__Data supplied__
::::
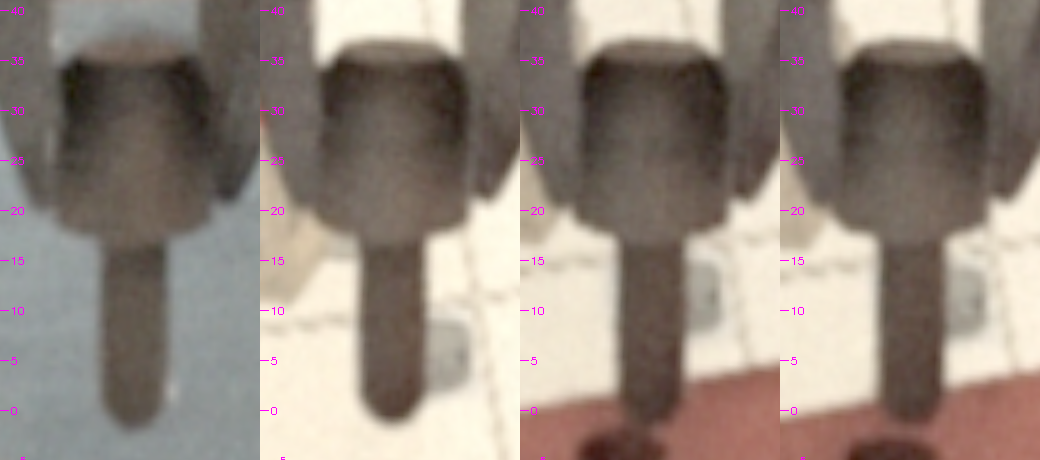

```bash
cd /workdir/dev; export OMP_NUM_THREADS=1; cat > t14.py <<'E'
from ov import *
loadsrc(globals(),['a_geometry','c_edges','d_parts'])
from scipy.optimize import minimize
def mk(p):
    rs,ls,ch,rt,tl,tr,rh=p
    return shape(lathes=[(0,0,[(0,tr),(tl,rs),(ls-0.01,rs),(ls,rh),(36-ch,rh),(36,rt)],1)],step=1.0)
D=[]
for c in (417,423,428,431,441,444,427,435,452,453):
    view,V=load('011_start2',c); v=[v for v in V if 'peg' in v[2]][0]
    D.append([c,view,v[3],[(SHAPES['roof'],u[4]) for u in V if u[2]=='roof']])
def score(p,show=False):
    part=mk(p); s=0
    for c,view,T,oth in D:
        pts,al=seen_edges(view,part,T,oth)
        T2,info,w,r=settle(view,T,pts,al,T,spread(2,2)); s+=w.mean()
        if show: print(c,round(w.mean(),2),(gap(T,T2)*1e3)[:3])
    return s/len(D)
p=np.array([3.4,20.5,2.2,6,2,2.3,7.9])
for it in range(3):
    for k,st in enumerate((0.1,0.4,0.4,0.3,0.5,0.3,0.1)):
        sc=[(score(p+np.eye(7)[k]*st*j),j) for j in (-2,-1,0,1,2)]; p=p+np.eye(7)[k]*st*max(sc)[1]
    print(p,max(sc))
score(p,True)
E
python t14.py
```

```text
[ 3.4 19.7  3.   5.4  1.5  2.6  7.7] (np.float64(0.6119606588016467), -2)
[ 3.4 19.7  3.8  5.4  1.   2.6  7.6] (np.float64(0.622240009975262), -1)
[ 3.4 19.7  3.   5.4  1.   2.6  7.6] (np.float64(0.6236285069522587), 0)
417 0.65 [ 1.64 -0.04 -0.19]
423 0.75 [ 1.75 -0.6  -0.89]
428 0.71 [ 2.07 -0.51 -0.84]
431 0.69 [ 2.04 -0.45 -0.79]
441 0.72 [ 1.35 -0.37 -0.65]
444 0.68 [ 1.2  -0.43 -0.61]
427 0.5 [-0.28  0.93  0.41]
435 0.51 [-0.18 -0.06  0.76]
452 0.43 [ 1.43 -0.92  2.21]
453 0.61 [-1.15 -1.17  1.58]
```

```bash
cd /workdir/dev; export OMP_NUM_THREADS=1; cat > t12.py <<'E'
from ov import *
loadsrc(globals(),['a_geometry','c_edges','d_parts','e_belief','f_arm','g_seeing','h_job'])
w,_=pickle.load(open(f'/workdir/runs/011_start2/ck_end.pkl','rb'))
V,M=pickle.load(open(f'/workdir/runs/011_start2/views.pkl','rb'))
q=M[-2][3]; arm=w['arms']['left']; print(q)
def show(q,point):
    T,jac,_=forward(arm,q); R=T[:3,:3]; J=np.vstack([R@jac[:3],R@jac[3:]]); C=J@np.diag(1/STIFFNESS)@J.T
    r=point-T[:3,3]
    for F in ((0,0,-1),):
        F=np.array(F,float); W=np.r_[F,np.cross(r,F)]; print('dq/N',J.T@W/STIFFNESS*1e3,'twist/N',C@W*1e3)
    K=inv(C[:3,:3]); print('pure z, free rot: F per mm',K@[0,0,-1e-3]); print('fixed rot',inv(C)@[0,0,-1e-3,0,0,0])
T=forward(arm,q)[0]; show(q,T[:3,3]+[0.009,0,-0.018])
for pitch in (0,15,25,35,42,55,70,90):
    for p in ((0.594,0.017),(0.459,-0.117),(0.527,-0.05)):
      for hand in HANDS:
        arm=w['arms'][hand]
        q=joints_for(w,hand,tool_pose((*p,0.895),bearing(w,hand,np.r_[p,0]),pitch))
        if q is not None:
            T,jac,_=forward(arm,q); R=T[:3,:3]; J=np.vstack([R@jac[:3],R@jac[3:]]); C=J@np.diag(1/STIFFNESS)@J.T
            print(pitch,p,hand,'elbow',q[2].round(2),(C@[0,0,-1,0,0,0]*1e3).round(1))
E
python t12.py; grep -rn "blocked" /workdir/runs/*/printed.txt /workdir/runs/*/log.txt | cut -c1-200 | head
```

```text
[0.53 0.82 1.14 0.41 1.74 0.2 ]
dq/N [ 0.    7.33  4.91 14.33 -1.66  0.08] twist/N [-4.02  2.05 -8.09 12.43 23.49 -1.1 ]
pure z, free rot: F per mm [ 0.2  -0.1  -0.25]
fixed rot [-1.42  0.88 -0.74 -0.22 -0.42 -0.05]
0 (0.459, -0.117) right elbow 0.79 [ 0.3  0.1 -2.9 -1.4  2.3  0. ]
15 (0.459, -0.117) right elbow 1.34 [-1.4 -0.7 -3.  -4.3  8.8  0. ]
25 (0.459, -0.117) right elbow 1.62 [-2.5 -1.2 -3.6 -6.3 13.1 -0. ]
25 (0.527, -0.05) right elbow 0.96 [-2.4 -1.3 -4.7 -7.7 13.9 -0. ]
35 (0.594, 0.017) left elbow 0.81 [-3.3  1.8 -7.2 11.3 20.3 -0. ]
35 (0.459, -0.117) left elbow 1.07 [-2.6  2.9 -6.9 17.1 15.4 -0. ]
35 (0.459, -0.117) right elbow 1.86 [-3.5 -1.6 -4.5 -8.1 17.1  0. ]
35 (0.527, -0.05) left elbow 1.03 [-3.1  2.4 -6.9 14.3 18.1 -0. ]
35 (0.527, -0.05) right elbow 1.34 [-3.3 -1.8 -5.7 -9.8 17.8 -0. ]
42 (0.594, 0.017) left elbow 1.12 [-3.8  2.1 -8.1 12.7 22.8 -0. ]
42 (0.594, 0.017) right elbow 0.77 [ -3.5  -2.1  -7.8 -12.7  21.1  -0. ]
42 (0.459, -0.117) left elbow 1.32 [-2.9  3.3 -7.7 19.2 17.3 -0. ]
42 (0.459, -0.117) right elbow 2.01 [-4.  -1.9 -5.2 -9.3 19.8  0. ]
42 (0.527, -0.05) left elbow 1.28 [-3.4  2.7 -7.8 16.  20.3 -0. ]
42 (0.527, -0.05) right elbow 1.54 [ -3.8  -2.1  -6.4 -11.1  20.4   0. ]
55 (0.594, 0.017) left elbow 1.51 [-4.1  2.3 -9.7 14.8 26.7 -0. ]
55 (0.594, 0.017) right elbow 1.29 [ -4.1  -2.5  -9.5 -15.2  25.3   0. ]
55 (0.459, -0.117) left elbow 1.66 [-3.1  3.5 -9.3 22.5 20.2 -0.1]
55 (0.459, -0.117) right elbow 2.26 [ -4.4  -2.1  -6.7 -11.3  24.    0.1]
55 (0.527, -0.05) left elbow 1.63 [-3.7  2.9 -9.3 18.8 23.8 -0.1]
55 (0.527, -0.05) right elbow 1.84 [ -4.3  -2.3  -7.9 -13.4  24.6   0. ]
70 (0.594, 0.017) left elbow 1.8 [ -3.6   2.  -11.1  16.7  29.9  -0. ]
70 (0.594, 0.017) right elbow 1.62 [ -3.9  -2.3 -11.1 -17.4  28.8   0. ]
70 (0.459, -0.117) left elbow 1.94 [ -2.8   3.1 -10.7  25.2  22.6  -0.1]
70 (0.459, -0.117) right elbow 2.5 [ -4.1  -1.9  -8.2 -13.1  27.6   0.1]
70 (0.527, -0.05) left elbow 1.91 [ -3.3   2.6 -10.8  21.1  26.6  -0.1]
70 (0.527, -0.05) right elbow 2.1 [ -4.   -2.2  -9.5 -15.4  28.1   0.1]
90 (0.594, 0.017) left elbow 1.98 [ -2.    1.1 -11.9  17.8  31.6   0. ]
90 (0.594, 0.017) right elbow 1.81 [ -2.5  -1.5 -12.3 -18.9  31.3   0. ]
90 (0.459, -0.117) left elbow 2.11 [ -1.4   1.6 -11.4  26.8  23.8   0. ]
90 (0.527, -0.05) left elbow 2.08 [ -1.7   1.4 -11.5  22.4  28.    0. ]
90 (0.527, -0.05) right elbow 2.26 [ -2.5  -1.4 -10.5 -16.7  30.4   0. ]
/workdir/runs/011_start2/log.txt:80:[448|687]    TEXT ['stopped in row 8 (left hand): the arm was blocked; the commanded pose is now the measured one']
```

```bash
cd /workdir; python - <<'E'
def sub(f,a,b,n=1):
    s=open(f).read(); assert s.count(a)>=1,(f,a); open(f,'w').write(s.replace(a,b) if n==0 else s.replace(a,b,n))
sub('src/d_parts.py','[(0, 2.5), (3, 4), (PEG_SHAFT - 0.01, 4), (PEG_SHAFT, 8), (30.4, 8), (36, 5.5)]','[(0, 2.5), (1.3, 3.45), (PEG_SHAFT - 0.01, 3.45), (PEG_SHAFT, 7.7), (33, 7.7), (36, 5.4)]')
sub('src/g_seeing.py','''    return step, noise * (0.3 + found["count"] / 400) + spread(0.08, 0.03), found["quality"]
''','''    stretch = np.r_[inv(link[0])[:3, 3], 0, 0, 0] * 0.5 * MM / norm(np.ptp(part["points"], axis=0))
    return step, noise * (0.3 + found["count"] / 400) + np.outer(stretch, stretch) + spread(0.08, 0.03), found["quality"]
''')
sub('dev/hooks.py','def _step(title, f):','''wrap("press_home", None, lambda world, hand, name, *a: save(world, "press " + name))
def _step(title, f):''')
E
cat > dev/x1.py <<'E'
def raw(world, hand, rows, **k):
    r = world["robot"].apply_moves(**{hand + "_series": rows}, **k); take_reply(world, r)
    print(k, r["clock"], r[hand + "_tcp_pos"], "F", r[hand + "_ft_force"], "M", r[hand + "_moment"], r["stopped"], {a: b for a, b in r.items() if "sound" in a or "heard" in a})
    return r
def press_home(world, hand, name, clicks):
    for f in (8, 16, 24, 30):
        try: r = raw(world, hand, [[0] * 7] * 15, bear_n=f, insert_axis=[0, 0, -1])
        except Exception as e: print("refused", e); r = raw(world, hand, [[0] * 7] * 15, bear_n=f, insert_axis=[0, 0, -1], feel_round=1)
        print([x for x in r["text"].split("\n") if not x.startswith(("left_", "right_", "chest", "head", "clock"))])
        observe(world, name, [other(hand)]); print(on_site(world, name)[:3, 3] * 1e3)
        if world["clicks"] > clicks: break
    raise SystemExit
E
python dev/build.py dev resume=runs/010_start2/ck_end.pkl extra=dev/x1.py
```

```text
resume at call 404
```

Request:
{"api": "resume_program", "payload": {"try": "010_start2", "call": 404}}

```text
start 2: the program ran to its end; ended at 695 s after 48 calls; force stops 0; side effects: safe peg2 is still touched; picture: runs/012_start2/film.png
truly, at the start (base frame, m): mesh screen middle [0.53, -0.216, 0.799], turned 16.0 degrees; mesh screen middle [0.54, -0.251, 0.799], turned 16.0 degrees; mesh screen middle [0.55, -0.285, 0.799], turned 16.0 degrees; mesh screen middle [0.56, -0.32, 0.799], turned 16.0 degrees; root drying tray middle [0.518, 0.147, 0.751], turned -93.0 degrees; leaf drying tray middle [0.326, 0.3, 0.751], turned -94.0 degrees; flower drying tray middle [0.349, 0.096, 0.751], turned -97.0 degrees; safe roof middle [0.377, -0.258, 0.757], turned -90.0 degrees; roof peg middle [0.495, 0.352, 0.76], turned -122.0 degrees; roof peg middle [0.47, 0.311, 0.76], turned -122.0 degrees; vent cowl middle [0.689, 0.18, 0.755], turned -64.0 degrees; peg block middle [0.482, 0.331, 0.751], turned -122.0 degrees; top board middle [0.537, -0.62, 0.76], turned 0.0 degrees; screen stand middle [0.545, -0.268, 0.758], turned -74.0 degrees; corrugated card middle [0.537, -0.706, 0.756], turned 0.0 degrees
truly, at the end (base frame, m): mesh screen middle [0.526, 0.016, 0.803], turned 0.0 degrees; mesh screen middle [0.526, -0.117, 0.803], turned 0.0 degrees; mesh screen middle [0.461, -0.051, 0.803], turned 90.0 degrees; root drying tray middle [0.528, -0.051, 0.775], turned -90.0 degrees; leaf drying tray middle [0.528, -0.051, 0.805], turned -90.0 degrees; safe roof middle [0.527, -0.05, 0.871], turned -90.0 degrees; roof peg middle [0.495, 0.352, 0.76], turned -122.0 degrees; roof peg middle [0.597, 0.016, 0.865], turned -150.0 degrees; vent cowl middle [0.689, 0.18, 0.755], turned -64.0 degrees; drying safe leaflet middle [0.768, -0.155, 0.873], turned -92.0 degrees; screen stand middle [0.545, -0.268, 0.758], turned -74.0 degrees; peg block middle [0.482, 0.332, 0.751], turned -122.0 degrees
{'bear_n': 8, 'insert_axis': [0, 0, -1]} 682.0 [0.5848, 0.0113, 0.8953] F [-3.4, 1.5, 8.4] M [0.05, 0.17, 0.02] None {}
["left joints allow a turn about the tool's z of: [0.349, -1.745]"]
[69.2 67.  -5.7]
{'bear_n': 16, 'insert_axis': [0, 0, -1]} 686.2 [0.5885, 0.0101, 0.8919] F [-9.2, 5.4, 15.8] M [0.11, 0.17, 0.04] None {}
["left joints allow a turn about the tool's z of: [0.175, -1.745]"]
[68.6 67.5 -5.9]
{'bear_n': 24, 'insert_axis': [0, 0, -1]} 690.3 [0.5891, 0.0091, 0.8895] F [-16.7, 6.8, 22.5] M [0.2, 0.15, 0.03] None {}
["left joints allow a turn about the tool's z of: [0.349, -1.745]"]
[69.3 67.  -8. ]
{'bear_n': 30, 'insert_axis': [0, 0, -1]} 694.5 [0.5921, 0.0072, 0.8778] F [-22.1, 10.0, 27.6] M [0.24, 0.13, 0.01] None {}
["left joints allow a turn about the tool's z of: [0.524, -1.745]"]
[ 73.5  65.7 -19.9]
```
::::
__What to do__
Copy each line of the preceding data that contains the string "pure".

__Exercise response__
    K=inv(C[:3,:3]); print('pure z, free rot: F per mm',K@[0,0,-1e-3]); print('fixed rot',inv(C)@[0,0,-1e-3,0,0,0])
pure z, free rot: F per mm [ 0.2  -0.1  -0.25]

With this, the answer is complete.